I encourage you to reread the AC's post above this, because I don't think you're quite seeing his point. If the government's taking their cut, it may not really matter if they do it up front or later, it's likely to work out close to the same either way. Paying 20% at the beginning and then letting your money grow, or letting a bigger pile of money grow and then paying 20% at the end, you personally have the same amount. Yeah, you're correct that the 20% at the end is bigger (i.e., more total tax paid to the government), but the amount YOU get to spend is still the same.
If you don't believe me, run some numbers to test it. A quick spreadsheet will demonstrate that it works out even.

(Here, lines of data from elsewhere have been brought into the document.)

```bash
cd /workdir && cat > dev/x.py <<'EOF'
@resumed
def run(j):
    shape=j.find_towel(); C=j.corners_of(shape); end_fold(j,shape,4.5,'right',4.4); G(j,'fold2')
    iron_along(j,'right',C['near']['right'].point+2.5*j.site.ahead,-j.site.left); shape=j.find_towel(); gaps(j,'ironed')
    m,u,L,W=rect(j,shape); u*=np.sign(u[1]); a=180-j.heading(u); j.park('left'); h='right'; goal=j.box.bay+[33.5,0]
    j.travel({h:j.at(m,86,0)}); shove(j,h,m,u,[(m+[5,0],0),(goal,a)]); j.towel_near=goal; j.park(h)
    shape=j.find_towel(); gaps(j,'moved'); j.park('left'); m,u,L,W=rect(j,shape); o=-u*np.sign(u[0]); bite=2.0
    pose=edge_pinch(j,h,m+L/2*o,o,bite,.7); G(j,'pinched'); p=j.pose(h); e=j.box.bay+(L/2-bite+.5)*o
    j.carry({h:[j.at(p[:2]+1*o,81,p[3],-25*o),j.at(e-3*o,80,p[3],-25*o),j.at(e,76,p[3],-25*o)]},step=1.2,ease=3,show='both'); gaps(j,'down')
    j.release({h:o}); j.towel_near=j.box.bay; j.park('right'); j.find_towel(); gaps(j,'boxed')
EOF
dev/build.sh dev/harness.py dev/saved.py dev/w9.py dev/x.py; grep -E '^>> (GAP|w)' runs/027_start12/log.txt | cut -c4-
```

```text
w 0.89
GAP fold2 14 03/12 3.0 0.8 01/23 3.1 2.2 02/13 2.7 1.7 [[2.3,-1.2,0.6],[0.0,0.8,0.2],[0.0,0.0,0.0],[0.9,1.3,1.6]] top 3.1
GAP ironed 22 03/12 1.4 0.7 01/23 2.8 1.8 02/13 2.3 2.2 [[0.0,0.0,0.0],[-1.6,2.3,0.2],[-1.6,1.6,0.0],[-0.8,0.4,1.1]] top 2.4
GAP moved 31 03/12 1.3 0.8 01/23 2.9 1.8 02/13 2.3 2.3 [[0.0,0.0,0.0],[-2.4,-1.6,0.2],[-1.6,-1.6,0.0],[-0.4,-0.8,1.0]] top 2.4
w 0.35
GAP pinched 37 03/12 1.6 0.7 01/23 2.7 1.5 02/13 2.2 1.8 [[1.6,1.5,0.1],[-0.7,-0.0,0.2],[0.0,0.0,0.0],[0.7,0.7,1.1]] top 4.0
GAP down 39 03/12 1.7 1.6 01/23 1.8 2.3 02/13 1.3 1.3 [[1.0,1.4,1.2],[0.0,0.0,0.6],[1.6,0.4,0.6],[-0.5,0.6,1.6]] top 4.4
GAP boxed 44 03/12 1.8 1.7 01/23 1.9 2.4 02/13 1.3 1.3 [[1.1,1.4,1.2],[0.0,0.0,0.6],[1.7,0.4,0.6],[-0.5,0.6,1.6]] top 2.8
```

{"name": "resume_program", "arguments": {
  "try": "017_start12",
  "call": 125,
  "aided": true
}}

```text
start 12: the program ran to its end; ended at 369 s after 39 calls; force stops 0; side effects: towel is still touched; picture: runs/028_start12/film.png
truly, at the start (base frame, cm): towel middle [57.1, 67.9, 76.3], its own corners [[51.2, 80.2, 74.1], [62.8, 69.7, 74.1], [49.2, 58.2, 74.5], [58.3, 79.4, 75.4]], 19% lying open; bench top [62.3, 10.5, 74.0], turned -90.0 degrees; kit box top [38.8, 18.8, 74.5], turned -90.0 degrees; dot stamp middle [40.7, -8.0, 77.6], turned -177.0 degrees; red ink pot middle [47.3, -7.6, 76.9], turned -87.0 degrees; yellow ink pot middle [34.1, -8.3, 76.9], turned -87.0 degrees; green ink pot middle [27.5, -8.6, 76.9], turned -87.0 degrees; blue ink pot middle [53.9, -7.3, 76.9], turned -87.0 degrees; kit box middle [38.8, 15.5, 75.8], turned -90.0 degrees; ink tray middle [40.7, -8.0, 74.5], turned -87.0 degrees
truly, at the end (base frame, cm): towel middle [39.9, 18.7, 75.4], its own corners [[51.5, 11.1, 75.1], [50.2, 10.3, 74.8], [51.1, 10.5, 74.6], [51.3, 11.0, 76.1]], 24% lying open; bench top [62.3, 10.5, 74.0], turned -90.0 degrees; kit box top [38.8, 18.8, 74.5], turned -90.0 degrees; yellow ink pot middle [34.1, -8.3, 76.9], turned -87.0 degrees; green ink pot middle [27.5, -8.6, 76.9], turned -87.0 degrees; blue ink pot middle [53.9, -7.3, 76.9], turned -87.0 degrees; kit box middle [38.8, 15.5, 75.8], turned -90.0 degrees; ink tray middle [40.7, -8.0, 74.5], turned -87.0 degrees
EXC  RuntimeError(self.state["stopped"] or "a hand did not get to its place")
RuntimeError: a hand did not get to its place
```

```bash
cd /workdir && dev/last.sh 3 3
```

As the AC said, the reason to game the system is if you have reason to believe your future tax rate will be higher or lower than your current rate, then obviously pick whichever investment is favored. There's also issues like if you go all ROTH and then have no income at all upon retirement, you may be throwing away your annual personal tax deduction, whereas if you've got some small amount of theoretically taxable income, you may actually get it all tax free, or at a pretty low rate after deductions. Other reasons to choose traditional: a small tax deduction when you're young and struggling to get established may be more important than tax-free income later in life, when you're well established and (if you invested well) money isn't tight.
I think for most people either option is likely to work out pretty close to the same. When in doubt hedge your bets and do half of each, if possible.
Stray note: it's not capital gains inside a retirement account, you're taxed on your withdrawals as if they're income.